Altered expression of pro- and anti-inflammatory surface markers and cytokines by human M2 macrophages in response to Segatella copri and its OMVs. Peripheral blood monocytes were differentiated into macrophages in the presence of 100 U/mL M-CSF, and on day 8, M2 profile was induced by adding M-CSF and IL-4 (20 ng/mL) for a further 48 h.
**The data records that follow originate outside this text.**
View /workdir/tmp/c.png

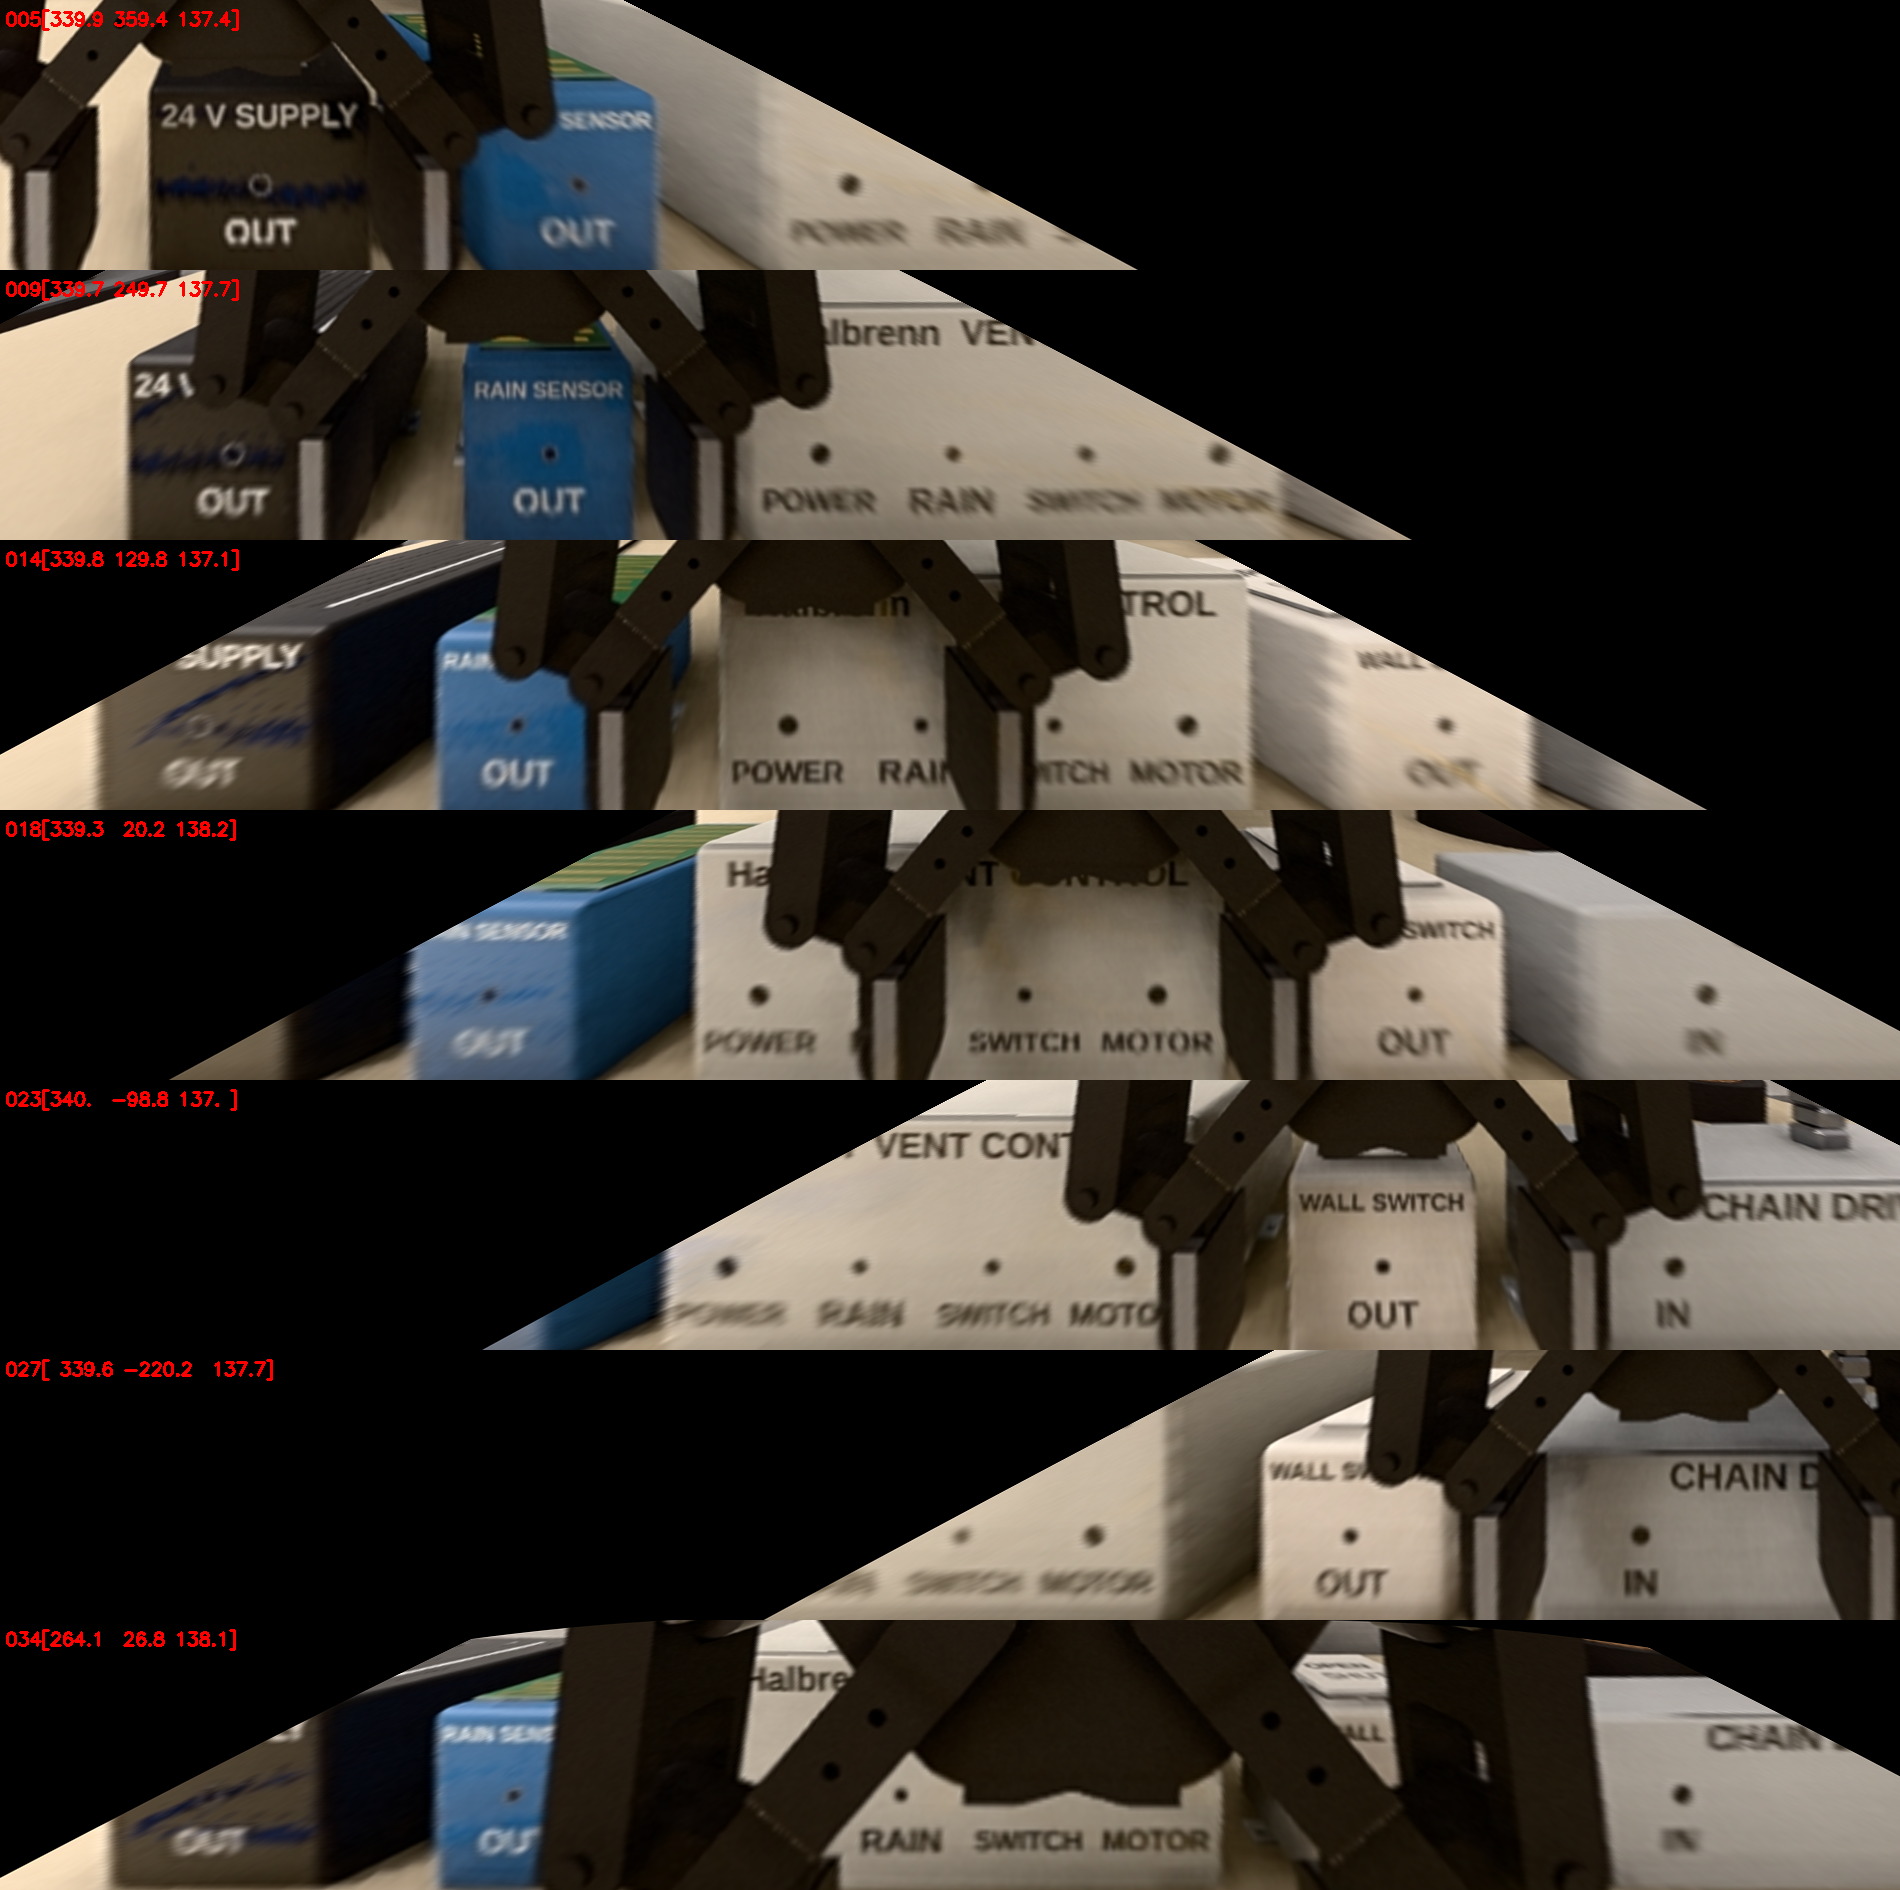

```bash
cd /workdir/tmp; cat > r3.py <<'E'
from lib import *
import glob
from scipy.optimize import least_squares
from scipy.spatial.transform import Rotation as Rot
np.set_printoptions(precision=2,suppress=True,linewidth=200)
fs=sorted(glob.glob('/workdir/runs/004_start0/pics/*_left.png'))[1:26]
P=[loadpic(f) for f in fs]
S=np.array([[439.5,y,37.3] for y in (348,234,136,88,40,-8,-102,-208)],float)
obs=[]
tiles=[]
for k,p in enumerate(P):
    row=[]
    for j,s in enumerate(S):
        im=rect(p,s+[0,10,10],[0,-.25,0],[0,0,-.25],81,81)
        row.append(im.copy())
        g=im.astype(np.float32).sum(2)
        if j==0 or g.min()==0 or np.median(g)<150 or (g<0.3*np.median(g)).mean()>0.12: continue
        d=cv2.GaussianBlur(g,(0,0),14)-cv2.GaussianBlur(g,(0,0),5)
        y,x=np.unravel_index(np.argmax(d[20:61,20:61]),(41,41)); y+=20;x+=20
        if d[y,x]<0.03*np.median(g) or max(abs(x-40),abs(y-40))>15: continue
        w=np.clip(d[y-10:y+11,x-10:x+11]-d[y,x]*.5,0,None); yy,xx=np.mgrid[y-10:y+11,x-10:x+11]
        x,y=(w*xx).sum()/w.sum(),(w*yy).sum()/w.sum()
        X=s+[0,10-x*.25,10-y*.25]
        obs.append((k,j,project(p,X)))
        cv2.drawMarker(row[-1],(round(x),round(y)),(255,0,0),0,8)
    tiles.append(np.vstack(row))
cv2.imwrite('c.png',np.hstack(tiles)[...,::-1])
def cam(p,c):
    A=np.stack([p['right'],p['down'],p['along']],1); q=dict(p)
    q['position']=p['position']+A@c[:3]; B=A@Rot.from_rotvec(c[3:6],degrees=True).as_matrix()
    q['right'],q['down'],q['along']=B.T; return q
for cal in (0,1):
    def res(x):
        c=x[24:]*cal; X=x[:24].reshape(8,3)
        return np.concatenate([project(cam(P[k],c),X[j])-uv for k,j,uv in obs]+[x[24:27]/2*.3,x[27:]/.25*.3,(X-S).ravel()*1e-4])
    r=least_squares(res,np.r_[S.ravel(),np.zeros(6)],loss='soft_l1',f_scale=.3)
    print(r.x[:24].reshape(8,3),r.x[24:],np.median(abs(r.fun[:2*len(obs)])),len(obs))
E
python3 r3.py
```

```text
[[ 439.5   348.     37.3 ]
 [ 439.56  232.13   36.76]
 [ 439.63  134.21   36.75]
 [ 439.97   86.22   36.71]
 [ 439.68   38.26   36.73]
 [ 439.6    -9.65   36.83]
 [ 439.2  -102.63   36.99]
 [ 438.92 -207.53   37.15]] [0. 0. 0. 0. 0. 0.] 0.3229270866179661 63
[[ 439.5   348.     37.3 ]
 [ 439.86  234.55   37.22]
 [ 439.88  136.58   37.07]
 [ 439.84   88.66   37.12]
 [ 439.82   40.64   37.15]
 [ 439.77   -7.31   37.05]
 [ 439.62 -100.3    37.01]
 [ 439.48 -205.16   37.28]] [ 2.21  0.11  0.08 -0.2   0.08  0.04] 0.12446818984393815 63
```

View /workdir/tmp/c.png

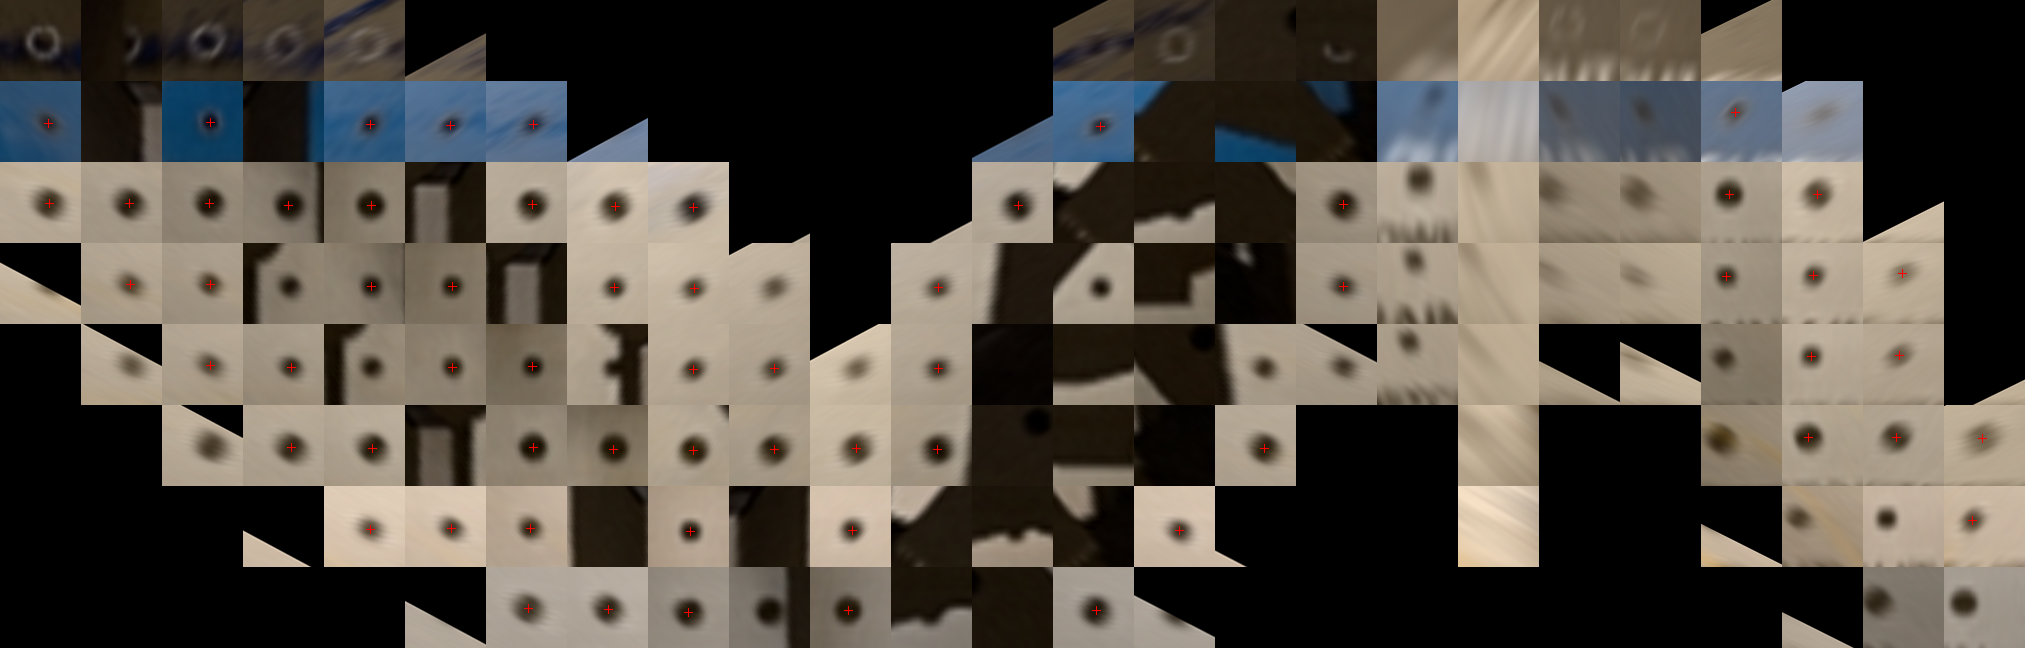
After stimulation with Pam3CSK4 (0.5 μg/mL, positive control); S. copri at MOI 10, 30, or 100; or S. copri-OMVs at concentrations of 0.1 μg/mL, 1 μg/mL, or 10 μg/mL for 24 h, the surface expression of the M1-related markers CD80 (a), CD86 (b), CD40 (c), and HLA-DR (d), and the M2 markers CD163 (e) and CD206 (f), as well as the CD80/CD206 ratio (g), was determined by flow cytometry. Alterations of mean fluorescent intensity (MFI) with respect to the control without stimulus were displayed as fold increase. Secretion of the pro-inflammatory cytokines TNF-α (h), IL-6 (i), and IL-23 (j) and anti-inflammatory IL-10 (k) was measured in culture supernatants by ELISA. Each symbol represents a different blood donor. All results are expressed as mean ± SEM. Statistical significance was determined by one-way ANOVA and the Dunnett post-test, with * p ≤ 0.05, ** p ≤ 0.01, and *** p ≤ 0.001 (n = 5).